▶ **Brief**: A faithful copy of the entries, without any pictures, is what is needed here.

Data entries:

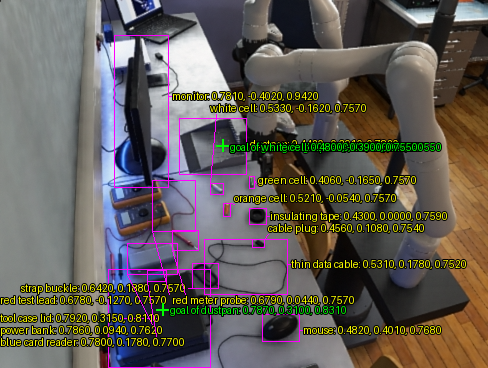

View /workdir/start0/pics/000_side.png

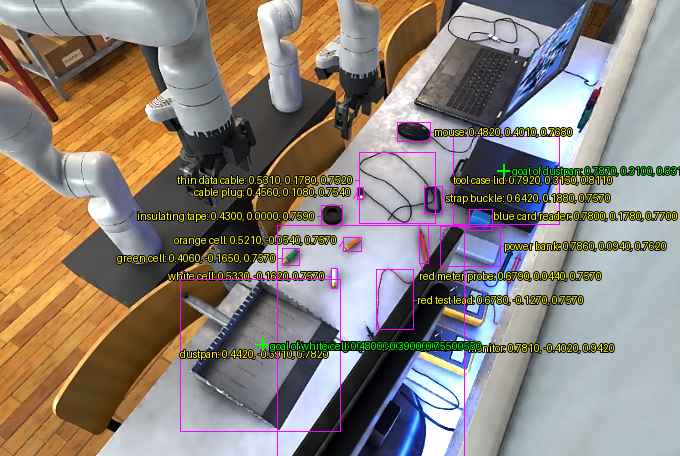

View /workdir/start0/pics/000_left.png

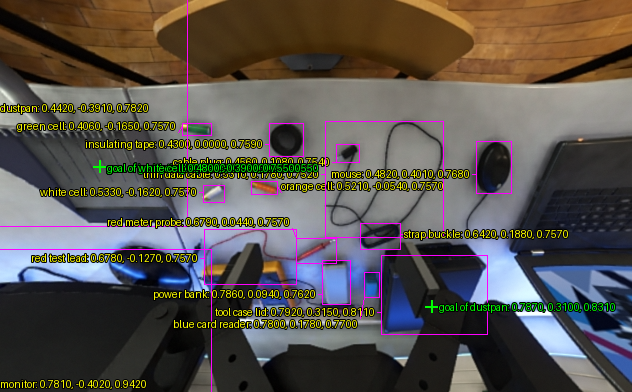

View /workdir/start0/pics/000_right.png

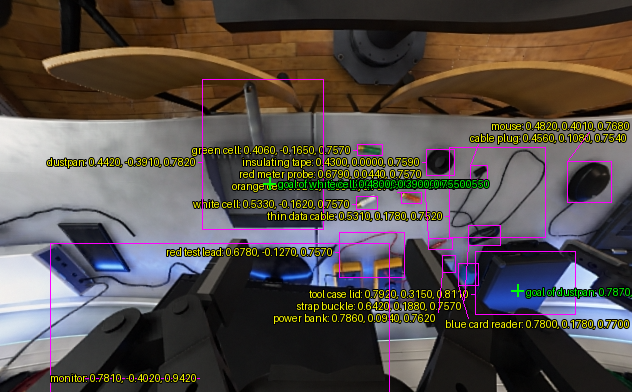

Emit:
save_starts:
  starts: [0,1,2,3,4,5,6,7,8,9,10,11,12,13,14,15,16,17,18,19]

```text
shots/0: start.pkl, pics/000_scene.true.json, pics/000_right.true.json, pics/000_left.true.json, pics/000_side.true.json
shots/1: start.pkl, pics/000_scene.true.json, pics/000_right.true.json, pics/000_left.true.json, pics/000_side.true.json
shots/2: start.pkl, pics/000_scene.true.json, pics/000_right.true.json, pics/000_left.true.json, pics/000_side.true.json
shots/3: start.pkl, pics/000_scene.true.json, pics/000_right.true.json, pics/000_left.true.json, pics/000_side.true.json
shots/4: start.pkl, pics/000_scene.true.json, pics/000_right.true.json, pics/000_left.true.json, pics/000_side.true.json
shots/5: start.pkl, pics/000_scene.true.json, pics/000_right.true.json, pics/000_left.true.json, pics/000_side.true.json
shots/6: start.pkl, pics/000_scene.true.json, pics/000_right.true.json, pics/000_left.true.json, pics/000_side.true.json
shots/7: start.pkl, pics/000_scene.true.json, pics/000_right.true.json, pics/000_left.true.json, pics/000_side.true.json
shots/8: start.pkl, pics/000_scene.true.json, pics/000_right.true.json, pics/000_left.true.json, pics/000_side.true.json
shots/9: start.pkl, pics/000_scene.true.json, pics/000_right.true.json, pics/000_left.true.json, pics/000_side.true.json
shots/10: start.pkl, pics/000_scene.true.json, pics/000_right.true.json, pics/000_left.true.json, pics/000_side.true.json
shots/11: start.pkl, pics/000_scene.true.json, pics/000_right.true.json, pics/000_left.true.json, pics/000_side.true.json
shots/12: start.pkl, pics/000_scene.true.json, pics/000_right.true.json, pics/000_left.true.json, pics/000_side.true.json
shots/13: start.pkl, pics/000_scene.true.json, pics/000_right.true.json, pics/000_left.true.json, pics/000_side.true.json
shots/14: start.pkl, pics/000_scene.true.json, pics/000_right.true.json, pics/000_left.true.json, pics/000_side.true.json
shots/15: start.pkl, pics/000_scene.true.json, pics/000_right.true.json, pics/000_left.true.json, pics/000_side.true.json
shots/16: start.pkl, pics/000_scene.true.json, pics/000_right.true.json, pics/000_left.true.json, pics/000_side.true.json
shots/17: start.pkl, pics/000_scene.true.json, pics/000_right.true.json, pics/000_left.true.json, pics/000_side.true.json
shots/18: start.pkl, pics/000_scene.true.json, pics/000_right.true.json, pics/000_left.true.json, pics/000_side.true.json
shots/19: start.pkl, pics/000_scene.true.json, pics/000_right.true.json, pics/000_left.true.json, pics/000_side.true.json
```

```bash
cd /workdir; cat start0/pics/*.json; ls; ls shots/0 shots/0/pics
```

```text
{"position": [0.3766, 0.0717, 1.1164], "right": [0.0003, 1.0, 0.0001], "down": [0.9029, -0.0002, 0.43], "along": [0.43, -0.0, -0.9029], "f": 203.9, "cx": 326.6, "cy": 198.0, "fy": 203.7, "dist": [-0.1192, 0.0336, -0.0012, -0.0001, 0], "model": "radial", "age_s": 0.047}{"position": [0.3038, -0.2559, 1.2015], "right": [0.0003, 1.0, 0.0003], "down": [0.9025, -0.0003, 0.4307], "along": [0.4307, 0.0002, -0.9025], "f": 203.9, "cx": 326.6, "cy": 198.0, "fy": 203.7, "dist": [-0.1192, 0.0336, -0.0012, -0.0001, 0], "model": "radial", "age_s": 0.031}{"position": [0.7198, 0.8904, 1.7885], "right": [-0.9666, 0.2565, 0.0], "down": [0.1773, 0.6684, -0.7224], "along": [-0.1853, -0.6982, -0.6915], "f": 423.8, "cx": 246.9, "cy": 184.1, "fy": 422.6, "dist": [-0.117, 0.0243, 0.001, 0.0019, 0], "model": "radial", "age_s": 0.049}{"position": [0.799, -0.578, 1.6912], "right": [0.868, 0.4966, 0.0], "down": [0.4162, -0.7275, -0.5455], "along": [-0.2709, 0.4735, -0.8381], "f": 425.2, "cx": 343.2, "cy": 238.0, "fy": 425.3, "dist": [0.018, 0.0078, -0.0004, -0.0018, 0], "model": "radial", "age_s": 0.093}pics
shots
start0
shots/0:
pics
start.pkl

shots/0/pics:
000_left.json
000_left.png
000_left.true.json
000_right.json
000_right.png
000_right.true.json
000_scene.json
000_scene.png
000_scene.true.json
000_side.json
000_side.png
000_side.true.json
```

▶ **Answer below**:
View /workdir/start0/pics/000_side.png


View /workdir/start0/pics/000_left.png


View /workdir/start0/pics/000_right.png


Emit:
save_starts:
  starts: [0,1,2,3,4,5,6,7,8,9,10,11,12,13,14,15,16,17,18,19]

```text
shots/0: start.pkl, pics/000_scene.true.json, pics/000_right.true.json, pics/000_left.true.json, pics/000_side.true.json
shots/1: start.pkl, pics/000_scene.true.json, pics/000_right.true.json, pics/000_left.true.json, pics/000_side.true.json
shots/2: start.pkl, pics/000_scene.true.json, pics/000_right.true.json, pics/000_left.true.json, pics/000_side.true.json
shots/3: start.pkl, pics/000_scene.true.json, pics/000_right.true.json, pics/000_left.true.json, pics/000_side.true.json
shots/4: start.pkl, pics/000_scene.true.json, pics/000_right.true.json, pics/000_left.true.json, pics/000_side.true.json
shots/5: start.pkl, pics/000_scene.true.json, pics/000_right.true.json, pics/000_left.true.json, pics/000_side.true.json
shots/6: start.pkl, pics/000_scene.true.json, pics/000_right.true.json, pics/000_left.true.json, pics/000_side.true.json
shots/7: start.pkl, pics/000_scene.true.json, pics/000_right.true.json, pics/000_left.true.json, pics/000_side.true.json
shots/8: start.pkl, pics/000_scene.true.json, pics/000_right.true.json, pics/000_left.true.json, pics/000_side.true.json
shots/9: start.pkl, pics/000_scene.true.json, pics/000_right.true.json, pics/000_left.true.json, pics/000_side.true.json
shots/10: start.pkl, pics/000_scene.true.json, pics/000_right.true.json, pics/000_left.true.json, pics/000_side.true.json
shots/11: start.pkl, pics/000_scene.true.json, pics/000_right.true.json, pics/000_left.true.json, pics/000_side.true.json
shots/12: start.pkl, pics/000_scene.true.json, pics/000_right.true.json, pics/000_left.true.json, pics/000_side.true.json
shots/13: start.pkl, pics/000_scene.true.json, pics/000_right.true.json, pics/000_left.true.json, pics/000_side.true.json
shots/14: start.pkl, pics/000_scene.true.json, pics/000_right.true.json, pics/000_left.true.json, pics/000_side.true.json
shots/15: start.pkl, pics/000_scene.true.json, pics/000_right.true.json, pics/000_left.true.json, pics/000_side.true.json
shots/16: start.pkl, pics/000_scene.true.json, pics/000_right.true.json, pics/000_left.true.json, pics/000_side.true.json
shots/17: start.pkl, pics/000_scene.true.json, pics/000_right.true.json, pics/000_left.true.json, pics/000_side.true.json
shots/18: start.pkl, pics/000_scene.true.json, pics/000_right.true.json, pics/000_left.true.json, pics/000_side.true.json
shots/19: start.pkl, pics/000_scene.true.json, pics/000_right.true.json, pics/000_left.true.json, pics/000_side.true.json
```

```bash
cd /workdir; cat start0/pics/*.json; ls; ls shots/0 shots/0/pics
```

```text
{"position": [0.3766, 0.0717, 1.1164], "right": [0.0003, 1.0, 0.0001], "down": [0.9029, -0.0002, 0.43], "along": [0.43, -0.0, -0.9029], "f": 203.9, "cx": 326.6, "cy": 198.0, "fy": 203.7, "dist": [-0.1192, 0.0336, -0.0012, -0.0001, 0], "model": "radial", "age_s": 0.047}{"position": [0.3038, -0.2559, 1.2015], "right": [0.0003, 1.0, 0.0003], "down": [0.9025, -0.0003, 0.4307], "along": [0.4307, 0.0002, -0.9025], "f": 203.9, "cx": 326.6, "cy": 198.0, "fy": 203.7, "dist": [-0.1192, 0.0336, -0.0012, -0.0001, 0], "model": "radial", "age_s": 0.031}{"position": [0.7198, 0.8904, 1.7885], "right": [-0.9666, 0.2565, 0.0], "down": [0.1773, 0.6684, -0.7224], "along": [-0.1853, -0.6982, -0.6915], "f": 423.8, "cx": 246.9, "cy": 184.1, "fy": 422.6, "dist": [-0.117, 0.0243, 0.001, 0.0019, 0], "model": "radial", "age_s": 0.049}{"position": [0.799, -0.578, 1.6912], "right": [0.868, 0.4966, 0.0], "down": [0.4162, -0.7275, -0.5455], "along": [-0.2709, 0.4735, -0.8381], "f": 425.2, "cx": 343.2, "cy": 238.0, "fy": 425.3, "dist": [0.018, 0.0078, -0.0004, -0.0018, 0], "model": "radial", "age_s": 0.093}pics
shots
start0
shots/0:
pics
start.pkl

shots/0/pics:
000_left.json
000_left.png
000_left.true.json
000_right.json
000_right.png
000_right.true.json
000_scene.json
000_scene.png
000_scene.true.json
000_side.json
000_side.png
000_side.true.json
```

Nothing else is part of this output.